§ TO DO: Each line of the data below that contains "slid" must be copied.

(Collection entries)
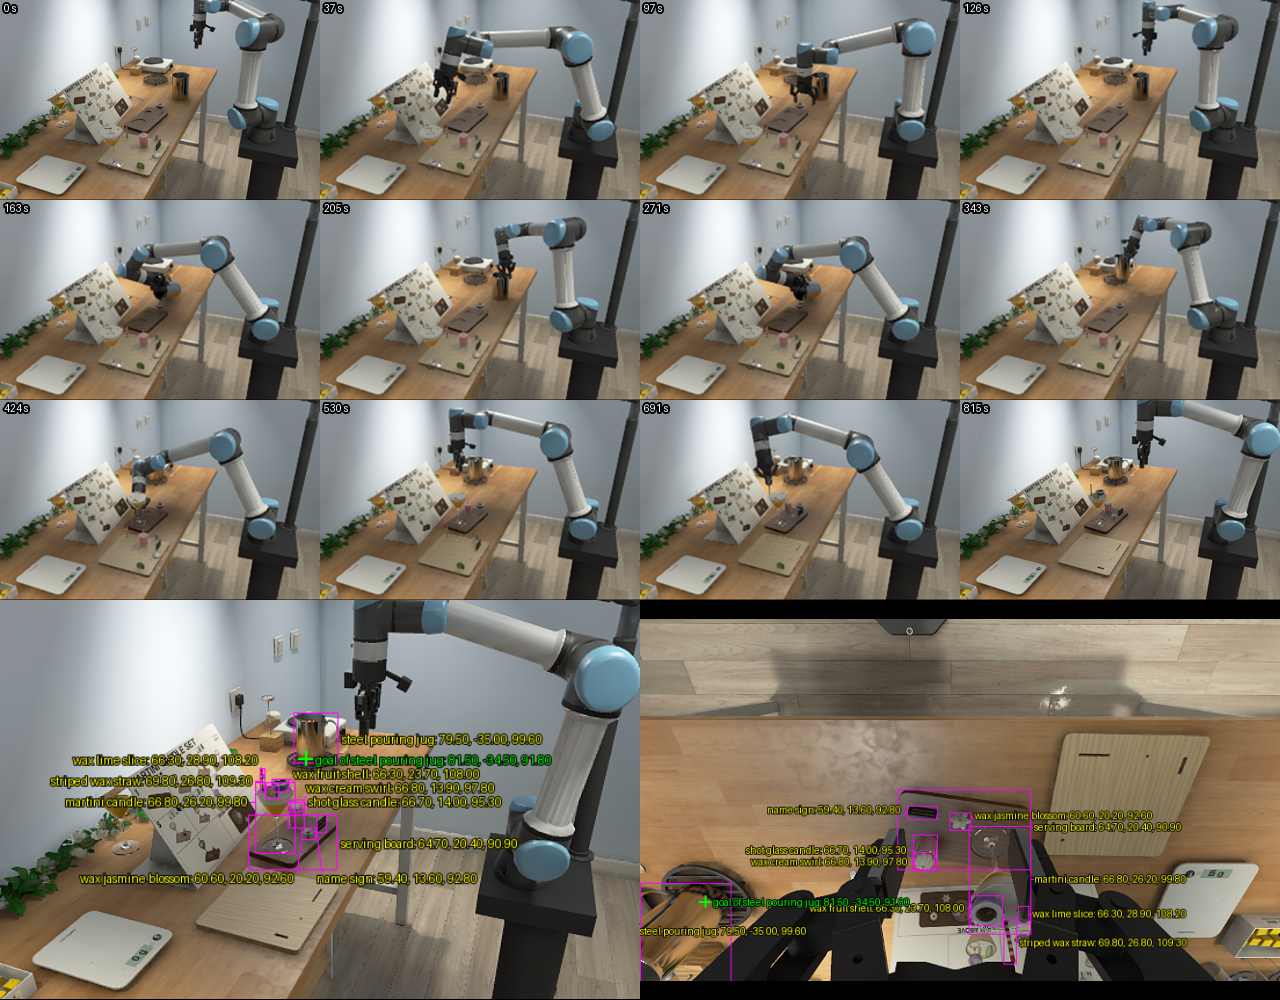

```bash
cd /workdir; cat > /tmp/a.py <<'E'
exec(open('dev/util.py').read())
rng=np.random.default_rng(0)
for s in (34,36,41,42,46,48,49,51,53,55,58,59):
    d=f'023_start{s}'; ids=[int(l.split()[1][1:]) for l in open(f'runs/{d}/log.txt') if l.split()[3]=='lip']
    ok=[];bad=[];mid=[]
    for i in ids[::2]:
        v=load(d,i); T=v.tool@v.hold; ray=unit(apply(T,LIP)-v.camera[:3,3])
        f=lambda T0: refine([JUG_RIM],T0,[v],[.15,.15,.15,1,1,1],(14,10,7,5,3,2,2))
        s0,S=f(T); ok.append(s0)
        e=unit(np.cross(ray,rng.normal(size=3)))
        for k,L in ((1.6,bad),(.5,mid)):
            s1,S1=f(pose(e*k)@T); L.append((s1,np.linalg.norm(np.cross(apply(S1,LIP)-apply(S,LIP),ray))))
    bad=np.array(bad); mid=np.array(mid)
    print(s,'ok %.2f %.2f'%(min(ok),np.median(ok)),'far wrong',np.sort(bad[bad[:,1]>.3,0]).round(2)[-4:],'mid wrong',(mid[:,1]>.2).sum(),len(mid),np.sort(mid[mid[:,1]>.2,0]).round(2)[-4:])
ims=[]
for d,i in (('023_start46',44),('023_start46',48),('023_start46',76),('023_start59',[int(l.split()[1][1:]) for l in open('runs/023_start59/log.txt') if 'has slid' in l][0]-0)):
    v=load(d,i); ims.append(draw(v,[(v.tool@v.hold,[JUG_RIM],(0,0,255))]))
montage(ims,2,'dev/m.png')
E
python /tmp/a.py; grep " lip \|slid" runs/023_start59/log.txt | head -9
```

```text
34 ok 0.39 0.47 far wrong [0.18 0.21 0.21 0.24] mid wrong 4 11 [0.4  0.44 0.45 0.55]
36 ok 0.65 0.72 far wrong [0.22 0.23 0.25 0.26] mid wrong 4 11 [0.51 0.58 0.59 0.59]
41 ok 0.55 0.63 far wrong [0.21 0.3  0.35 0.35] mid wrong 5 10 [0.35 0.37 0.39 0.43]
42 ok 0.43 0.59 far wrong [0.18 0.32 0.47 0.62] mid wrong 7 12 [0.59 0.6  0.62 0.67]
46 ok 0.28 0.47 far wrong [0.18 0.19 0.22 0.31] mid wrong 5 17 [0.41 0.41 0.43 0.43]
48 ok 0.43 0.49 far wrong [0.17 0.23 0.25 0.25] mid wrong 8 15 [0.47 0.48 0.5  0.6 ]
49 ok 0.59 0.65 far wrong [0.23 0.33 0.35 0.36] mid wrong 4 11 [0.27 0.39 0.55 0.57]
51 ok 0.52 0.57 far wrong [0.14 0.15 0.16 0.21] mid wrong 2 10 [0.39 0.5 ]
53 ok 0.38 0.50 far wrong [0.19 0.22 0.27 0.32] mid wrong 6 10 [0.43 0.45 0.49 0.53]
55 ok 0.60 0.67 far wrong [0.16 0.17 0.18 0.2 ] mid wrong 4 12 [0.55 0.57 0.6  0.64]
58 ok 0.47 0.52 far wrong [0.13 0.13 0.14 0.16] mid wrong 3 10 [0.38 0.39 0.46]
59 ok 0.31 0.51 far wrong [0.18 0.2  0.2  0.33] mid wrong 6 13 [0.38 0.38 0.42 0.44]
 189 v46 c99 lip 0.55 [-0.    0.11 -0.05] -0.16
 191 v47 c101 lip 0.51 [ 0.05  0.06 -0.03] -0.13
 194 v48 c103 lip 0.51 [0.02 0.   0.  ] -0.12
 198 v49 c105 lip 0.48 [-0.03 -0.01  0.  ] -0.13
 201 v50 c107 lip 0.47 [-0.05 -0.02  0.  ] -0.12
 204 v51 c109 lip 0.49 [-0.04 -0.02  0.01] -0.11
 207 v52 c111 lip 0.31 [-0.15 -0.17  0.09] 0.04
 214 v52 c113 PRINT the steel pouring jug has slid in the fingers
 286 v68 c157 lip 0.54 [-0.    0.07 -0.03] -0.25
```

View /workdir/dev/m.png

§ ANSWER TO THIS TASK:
for d,i in (('023_start46',44),('023_start46',48),('023_start46',76),('023_start59',[int(l.split()[1][1:]) for l in open('runs/023_start59/log.txt') if 'has slid' in l][0]-0)):
python /tmp/a.py; grep " lip \|slid" runs/023_start59/log.txt | head -9
 214 v52 c113 PRINT the steel pouring jug has slid in the fingers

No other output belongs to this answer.